The Courier & Advertiser (Fife Edition)

France 98 was great finale to fightback

Jim Leighton recalls his career highs and lows – and the biggest fight of all

- NEIL DRYSDALE

Jim Leighton can remember the struggle he faced after being discarded from the first team at Manchester United 30 years ago.

The Gothenburg Great has never forgotten how he slipped “into the doldrums”, how his children kept being told “their old man was crap” by the other kids at school and how he believed for a time that he had “fallen off the end of the Earth”.

That was an understand­able reaction while the 91-times-capped Scotland goalkeeper languished in the reserves at Dundee in the early 1990s and reflected on the contrast between that and savouring European Cup Winners’ Cup glory with Aberdeen just a decade earlier.

In recent times, Leighton, 62, has had more to worry about than defending corners and stopping strikers in their tracks.
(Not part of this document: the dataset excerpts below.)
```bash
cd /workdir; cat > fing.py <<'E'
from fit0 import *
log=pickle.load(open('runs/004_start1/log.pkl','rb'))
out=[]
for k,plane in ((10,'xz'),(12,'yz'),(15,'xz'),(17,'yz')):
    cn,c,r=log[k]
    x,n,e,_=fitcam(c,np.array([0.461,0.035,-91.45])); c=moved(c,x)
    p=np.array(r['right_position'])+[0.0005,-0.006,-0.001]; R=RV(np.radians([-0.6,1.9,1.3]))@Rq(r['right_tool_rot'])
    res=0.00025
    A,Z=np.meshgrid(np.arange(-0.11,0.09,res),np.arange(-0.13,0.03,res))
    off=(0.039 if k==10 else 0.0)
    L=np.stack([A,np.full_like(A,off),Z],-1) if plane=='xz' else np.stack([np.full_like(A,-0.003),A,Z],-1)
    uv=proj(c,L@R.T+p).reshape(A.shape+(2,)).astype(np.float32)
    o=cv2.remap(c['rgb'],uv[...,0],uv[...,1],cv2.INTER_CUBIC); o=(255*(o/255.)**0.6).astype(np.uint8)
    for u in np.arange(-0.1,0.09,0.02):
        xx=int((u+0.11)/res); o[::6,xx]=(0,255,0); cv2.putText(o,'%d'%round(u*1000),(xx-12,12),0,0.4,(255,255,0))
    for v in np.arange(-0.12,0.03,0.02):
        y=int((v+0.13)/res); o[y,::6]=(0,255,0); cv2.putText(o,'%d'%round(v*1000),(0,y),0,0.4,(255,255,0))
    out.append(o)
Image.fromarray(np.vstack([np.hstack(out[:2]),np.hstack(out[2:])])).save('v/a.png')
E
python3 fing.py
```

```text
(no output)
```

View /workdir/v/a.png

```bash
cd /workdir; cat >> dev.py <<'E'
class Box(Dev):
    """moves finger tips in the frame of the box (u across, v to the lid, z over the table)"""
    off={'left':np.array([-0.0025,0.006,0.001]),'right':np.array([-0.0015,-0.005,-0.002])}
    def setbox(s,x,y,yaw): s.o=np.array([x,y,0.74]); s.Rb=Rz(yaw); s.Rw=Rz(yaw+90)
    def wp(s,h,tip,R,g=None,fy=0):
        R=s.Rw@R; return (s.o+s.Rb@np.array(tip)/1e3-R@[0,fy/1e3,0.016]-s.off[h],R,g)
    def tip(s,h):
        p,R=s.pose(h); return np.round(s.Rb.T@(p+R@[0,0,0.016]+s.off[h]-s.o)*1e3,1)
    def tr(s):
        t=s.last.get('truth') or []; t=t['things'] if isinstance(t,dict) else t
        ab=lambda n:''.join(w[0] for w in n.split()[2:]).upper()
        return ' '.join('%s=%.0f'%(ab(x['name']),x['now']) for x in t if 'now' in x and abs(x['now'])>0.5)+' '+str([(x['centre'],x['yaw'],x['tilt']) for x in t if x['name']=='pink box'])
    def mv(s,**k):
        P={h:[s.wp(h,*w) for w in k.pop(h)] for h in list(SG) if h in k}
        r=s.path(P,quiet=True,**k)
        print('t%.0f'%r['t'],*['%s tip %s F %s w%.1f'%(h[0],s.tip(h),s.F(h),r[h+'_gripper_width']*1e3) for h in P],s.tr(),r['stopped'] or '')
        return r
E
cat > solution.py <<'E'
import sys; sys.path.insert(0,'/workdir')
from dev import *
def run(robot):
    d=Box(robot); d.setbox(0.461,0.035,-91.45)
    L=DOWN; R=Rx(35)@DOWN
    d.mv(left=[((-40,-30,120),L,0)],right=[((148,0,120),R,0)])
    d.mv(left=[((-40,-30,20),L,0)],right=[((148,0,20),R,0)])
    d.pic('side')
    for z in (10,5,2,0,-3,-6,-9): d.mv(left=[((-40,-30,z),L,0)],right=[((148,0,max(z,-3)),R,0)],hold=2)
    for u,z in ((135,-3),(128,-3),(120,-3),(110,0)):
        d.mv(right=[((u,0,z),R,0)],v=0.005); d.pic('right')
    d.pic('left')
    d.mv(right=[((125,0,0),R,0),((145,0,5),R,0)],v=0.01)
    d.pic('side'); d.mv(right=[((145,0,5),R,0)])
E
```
Two years ago, he was diagnosed with prostate cancer, which subsequent­ly spread into his lymph nodes and required him to undertake 37 gruelling sessions of radiothera­py.

Although he has now been given the all-clear by the medics at Aberdeen Royal Infirmary, he said he was now determined to campaign for greater awareness of the illness which kills a man every 45 minutes in Scotland.

As Leighton said: “Just think about it – during the course of one football match, two more lads lose their lives to this disease in this country, and yet it’s as if nobody wants to talk about it.

“I’ve heard it often enough from people around me. We say we’ll go to the doctor, but then we put it off to next week and then the week after that.

“It’s always next week, for men being men. Then suddenly, next week doesn’t come.”

Four World Cup squads

The Scot experience­d the full gamut of emotions through his lengthy career and, barring a remarkable transforma­tion in his country’s fortunes, few of his compatriot­s will ever be able to say they were chosen for four World Cup squads in 1982, 1986, 1990 and 1998.

That latter campaign marked redemption for Leighton, following the downturn in his fortunes after he notoriousl­y fell out with Manchester United manager Sir Alex Ferguson – the pair haven’t spoken for three decades – and left Old Trafford to return to his homeland.

While at Dundee in 1992-93, the prospect of further internatio­nal honours seemed remote. But Leighton, a meticulous, competitiv­e individual with the attitude that genius is an infinite capacity for taking pains, refused to accept he could not rise again.

A move to Hibs reaped dividends, as the prelude to him returning to his old haunts at Pittodrie and gaining a place in the squad for the 1998 World Cup in France, where Craig Brown’s team were pitted against mighty Brazil in the opening game of the tournament.

No wonder that, even now, Leighton still speaks about this contest, which his side lost 2-1 despite acquitting themselves well, with something approachin­g wonder.

He was on the brink of turning 40, yet remained as lithe and committed to training as throughout his career.